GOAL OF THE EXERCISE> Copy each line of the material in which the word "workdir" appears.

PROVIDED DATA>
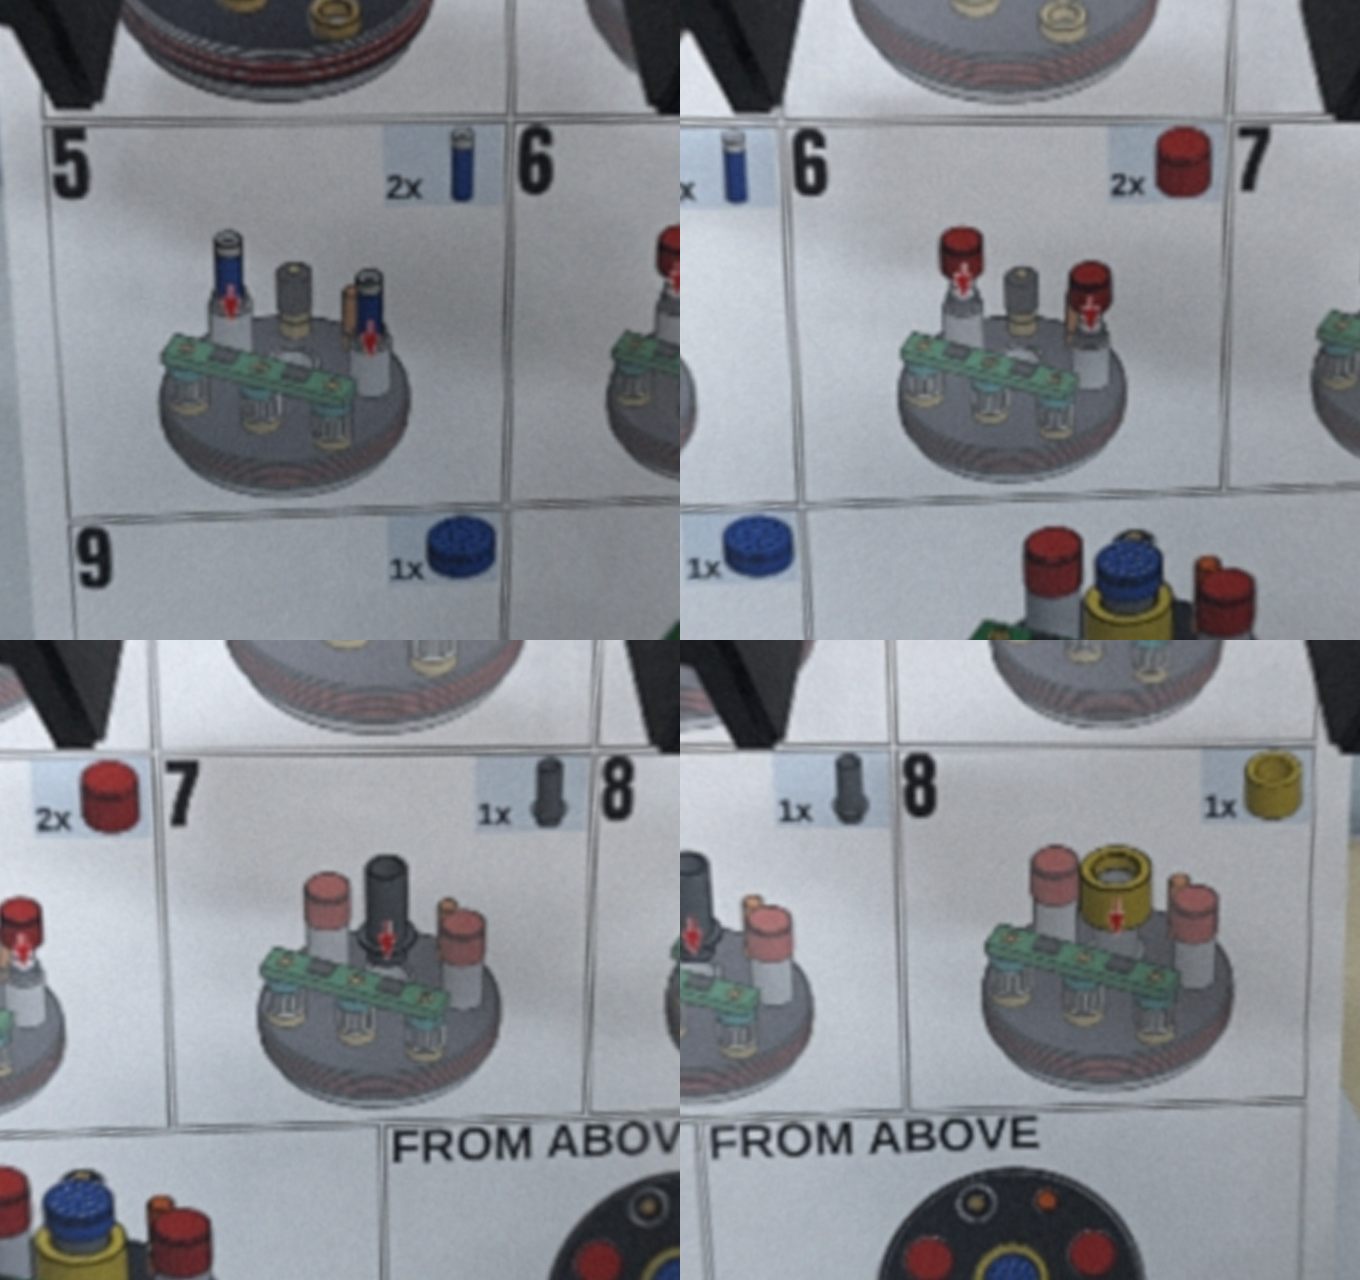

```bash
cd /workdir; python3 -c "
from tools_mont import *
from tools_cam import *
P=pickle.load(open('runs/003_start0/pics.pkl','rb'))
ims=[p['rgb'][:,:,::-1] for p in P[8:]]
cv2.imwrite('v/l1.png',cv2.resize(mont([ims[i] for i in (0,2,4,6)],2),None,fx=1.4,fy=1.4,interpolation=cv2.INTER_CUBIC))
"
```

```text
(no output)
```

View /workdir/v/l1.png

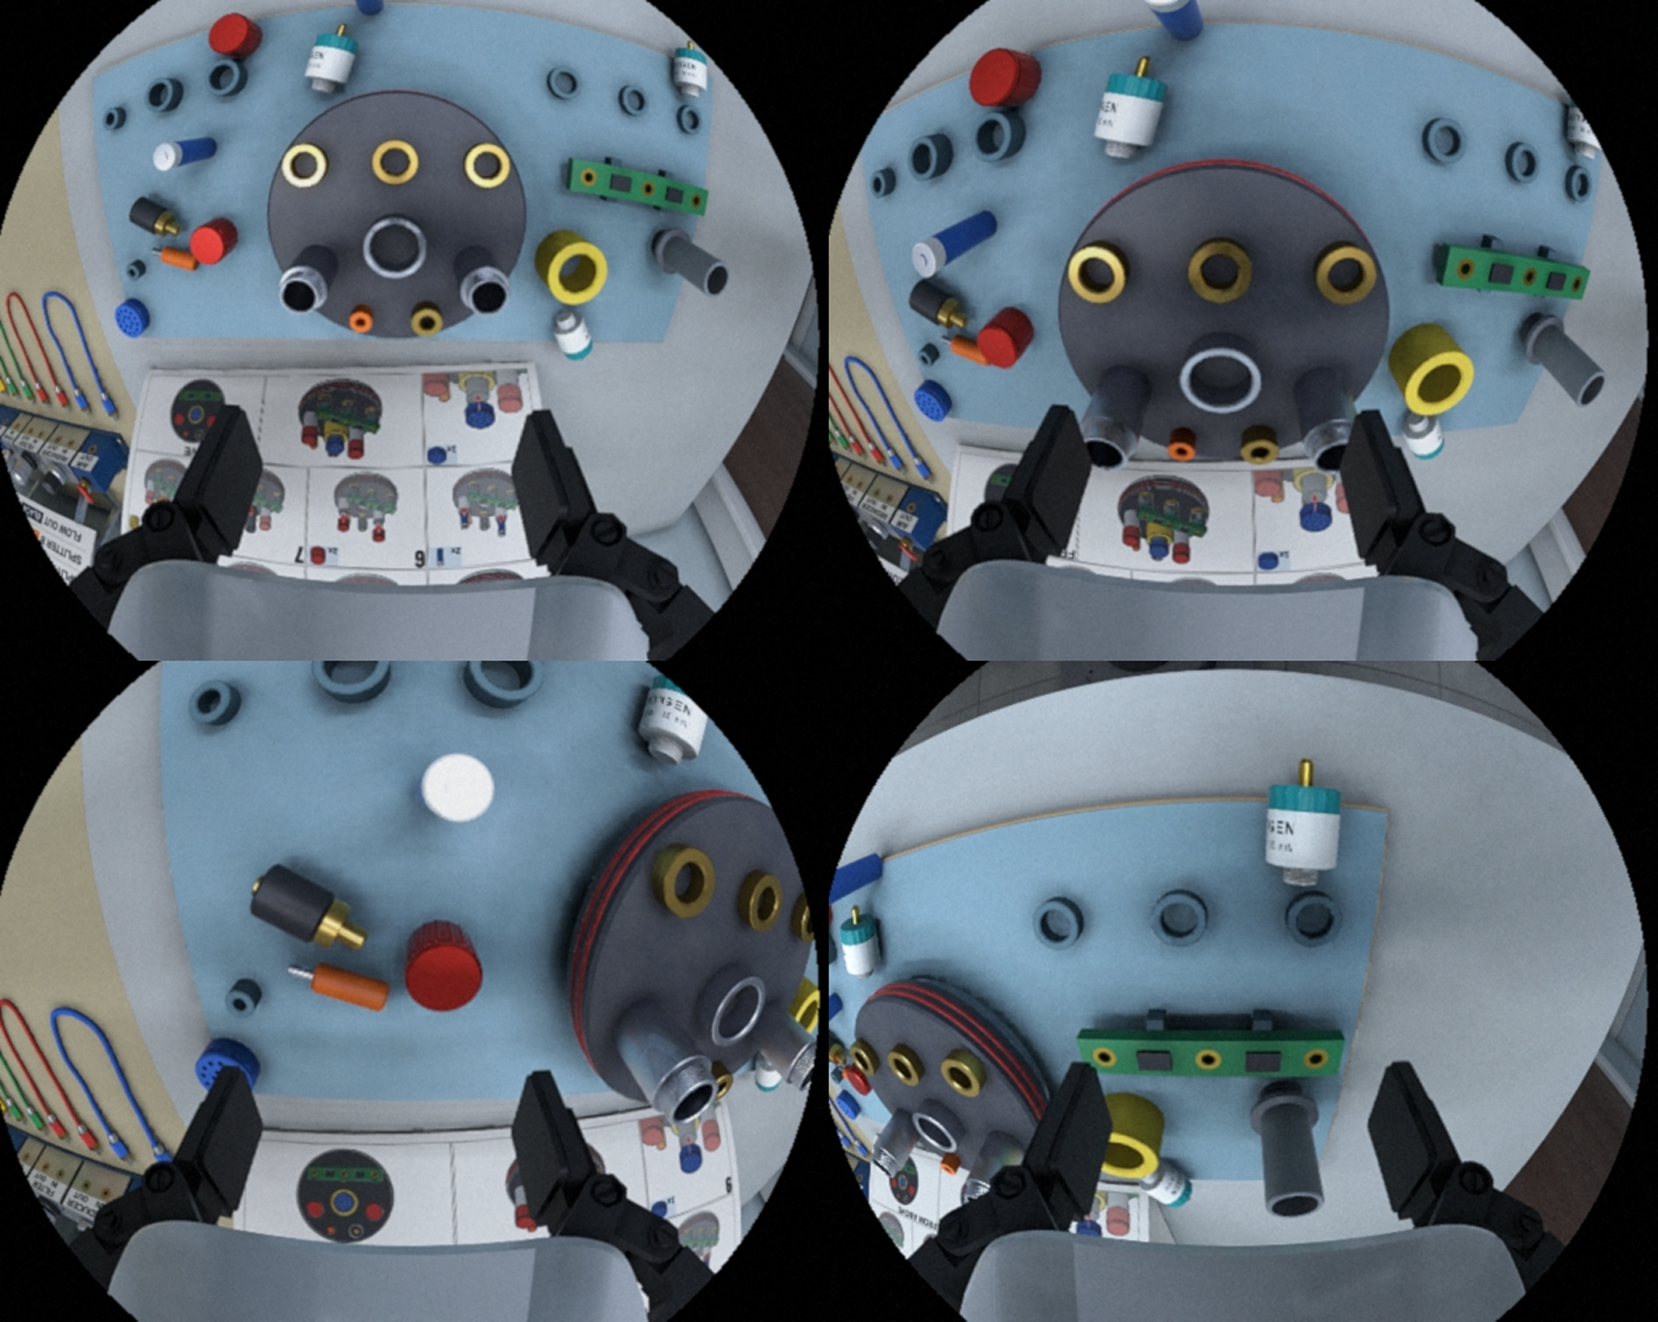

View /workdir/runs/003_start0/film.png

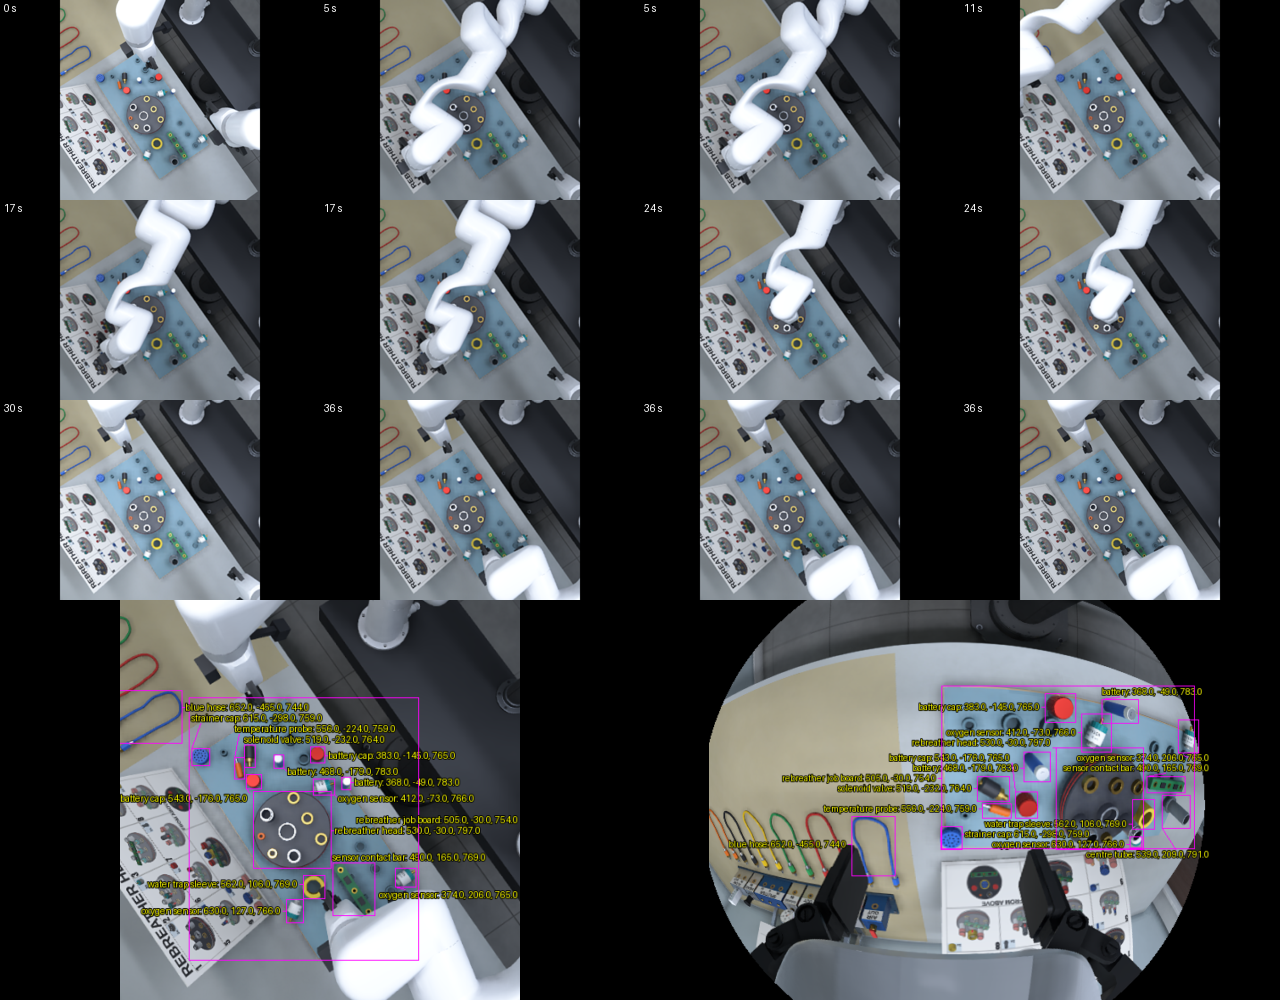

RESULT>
cd /workdir; python3 -c "
View /workdir/v/l1.png
View /workdir/runs/003_start0/film.png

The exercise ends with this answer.